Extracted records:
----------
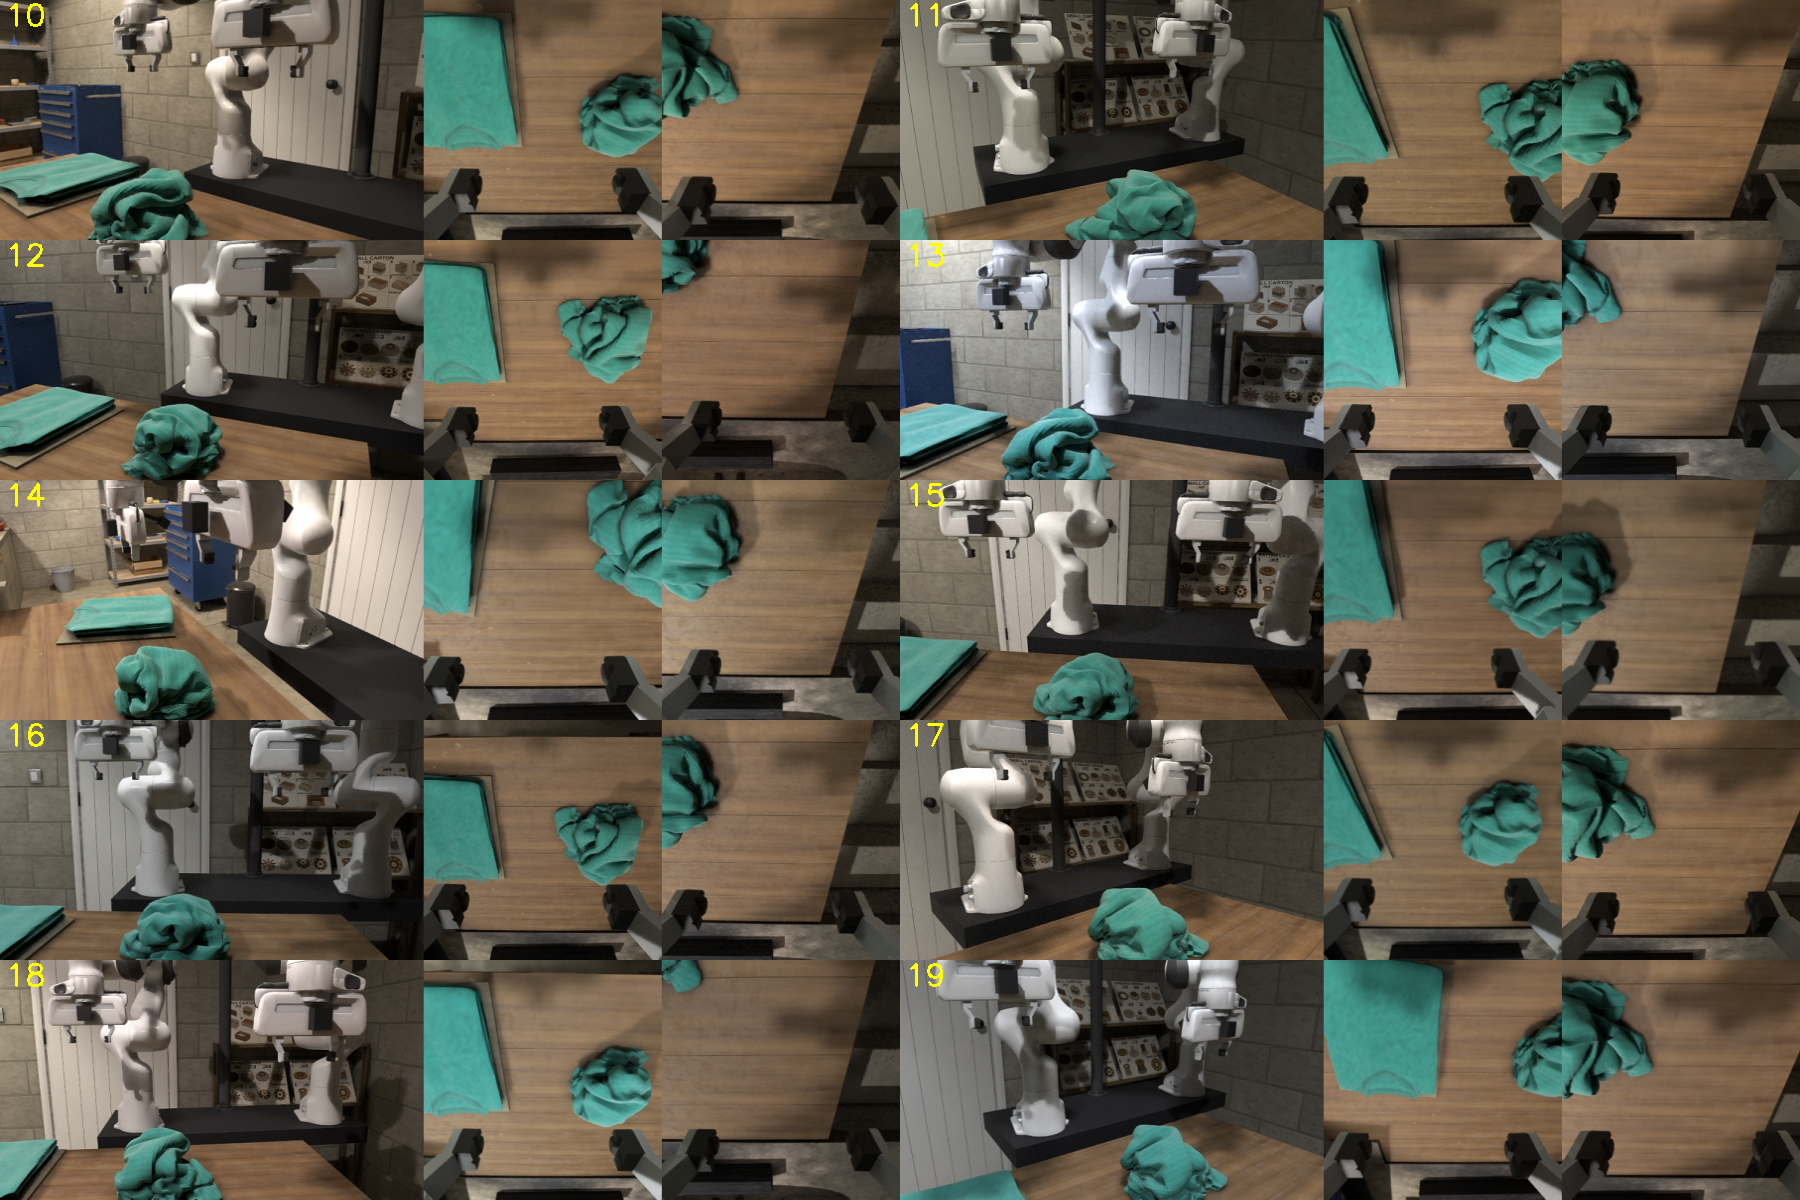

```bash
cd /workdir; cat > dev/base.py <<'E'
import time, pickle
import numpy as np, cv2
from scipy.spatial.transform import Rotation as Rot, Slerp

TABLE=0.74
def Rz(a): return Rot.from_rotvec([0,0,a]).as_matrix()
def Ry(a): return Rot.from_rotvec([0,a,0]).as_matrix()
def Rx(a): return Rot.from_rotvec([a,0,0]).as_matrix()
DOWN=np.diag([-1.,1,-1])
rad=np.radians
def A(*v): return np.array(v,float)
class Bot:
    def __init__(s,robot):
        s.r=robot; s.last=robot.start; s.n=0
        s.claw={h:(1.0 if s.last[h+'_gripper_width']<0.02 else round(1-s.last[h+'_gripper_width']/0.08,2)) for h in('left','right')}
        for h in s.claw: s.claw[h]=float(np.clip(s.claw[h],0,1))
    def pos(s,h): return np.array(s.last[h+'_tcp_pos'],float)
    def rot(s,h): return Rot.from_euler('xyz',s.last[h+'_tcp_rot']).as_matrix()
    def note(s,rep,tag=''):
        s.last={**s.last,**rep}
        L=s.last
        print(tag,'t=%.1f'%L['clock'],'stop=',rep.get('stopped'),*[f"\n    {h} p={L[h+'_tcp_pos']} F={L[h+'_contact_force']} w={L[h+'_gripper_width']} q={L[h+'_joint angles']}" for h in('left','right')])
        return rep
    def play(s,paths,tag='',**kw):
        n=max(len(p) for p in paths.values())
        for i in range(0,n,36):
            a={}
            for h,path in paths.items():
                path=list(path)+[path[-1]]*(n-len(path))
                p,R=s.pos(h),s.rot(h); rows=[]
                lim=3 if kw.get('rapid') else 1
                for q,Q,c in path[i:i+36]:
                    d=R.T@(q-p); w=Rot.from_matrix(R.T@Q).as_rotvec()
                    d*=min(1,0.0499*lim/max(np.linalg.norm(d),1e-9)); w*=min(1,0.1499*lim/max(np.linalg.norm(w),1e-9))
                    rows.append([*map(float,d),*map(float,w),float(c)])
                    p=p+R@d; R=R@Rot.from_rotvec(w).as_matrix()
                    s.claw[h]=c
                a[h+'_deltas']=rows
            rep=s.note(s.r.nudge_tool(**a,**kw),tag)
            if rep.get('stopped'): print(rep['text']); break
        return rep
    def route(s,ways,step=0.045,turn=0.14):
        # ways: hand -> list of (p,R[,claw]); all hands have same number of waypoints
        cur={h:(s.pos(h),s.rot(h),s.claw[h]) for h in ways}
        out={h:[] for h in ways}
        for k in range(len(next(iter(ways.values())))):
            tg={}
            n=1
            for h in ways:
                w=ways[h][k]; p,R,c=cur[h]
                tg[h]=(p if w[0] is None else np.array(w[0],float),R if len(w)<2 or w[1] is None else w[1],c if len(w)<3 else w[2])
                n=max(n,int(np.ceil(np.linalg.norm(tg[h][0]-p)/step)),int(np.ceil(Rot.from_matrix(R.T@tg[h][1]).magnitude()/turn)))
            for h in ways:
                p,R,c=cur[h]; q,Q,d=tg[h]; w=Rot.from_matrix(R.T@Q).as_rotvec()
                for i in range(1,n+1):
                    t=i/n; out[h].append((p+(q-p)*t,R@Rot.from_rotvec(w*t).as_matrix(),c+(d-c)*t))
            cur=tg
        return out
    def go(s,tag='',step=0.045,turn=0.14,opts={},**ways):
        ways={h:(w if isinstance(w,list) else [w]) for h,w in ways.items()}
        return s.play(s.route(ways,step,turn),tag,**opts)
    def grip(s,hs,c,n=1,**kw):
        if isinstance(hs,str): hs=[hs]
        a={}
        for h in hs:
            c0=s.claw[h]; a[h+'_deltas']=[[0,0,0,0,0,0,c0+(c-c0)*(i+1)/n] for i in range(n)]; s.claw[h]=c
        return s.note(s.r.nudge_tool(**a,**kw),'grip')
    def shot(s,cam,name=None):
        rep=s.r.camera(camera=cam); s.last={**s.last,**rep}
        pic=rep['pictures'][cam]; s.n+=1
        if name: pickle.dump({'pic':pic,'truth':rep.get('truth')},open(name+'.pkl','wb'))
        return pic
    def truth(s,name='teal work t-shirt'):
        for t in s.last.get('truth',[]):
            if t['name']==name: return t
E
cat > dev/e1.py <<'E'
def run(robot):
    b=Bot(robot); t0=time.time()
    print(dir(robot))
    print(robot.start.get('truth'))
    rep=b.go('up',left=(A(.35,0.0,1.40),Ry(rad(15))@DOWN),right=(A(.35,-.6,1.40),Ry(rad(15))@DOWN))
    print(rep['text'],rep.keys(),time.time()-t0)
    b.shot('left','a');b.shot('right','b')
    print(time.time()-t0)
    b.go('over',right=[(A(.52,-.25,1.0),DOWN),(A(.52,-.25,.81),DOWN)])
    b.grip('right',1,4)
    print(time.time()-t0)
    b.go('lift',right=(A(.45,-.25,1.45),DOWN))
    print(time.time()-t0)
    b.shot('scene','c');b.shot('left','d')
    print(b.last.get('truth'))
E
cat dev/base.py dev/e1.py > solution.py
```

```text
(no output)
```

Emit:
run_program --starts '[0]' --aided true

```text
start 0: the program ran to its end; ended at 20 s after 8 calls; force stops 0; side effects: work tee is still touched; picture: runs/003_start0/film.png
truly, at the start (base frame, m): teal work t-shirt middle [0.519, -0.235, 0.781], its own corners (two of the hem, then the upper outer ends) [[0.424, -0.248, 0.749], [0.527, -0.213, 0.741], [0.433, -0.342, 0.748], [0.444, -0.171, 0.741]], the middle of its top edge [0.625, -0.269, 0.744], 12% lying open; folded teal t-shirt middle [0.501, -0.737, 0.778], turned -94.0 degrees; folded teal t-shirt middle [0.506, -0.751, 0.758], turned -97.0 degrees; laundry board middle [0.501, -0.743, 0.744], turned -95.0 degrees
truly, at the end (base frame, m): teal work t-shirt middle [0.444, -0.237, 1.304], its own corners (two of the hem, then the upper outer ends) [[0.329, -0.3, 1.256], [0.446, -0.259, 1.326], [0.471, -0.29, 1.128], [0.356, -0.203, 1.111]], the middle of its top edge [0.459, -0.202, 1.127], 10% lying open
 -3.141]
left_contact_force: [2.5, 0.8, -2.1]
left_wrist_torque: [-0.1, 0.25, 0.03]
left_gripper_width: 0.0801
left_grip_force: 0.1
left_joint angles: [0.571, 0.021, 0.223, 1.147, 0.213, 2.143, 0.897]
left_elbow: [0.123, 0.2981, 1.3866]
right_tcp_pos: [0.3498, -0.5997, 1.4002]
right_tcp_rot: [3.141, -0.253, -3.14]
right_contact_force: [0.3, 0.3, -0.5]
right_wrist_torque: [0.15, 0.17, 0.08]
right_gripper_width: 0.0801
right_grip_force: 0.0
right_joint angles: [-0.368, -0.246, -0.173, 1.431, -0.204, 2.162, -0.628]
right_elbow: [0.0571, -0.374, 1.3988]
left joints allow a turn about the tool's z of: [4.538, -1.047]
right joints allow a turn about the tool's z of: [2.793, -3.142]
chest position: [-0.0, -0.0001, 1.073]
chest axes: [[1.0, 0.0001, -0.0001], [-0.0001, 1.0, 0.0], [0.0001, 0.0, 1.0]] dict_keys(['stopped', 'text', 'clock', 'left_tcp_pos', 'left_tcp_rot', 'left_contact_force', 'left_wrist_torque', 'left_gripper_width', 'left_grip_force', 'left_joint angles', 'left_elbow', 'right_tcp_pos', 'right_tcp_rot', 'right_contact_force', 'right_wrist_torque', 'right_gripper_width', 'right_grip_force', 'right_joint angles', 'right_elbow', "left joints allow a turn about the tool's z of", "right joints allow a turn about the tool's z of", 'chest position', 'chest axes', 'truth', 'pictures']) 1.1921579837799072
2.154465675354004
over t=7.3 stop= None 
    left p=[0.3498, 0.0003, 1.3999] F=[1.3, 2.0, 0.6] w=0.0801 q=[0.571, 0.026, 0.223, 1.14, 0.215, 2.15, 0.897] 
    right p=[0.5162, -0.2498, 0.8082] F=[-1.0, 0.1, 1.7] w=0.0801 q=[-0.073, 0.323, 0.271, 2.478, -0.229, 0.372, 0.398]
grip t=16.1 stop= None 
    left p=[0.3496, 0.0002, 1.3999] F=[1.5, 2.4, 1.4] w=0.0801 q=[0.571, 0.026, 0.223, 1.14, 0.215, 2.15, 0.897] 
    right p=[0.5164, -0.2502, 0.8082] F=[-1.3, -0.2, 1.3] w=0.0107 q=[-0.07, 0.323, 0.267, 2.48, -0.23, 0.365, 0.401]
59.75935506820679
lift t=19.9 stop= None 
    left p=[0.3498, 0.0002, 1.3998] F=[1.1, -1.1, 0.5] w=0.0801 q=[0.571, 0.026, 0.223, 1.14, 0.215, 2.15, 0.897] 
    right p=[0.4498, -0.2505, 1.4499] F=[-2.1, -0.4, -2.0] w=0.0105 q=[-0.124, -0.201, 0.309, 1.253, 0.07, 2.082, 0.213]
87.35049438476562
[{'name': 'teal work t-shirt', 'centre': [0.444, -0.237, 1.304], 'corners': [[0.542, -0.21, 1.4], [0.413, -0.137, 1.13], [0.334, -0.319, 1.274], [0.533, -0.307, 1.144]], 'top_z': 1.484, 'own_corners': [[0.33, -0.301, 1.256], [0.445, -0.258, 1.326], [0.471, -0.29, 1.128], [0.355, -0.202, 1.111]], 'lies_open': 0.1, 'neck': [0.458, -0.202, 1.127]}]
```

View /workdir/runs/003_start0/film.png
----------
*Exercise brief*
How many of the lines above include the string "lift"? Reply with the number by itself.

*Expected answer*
2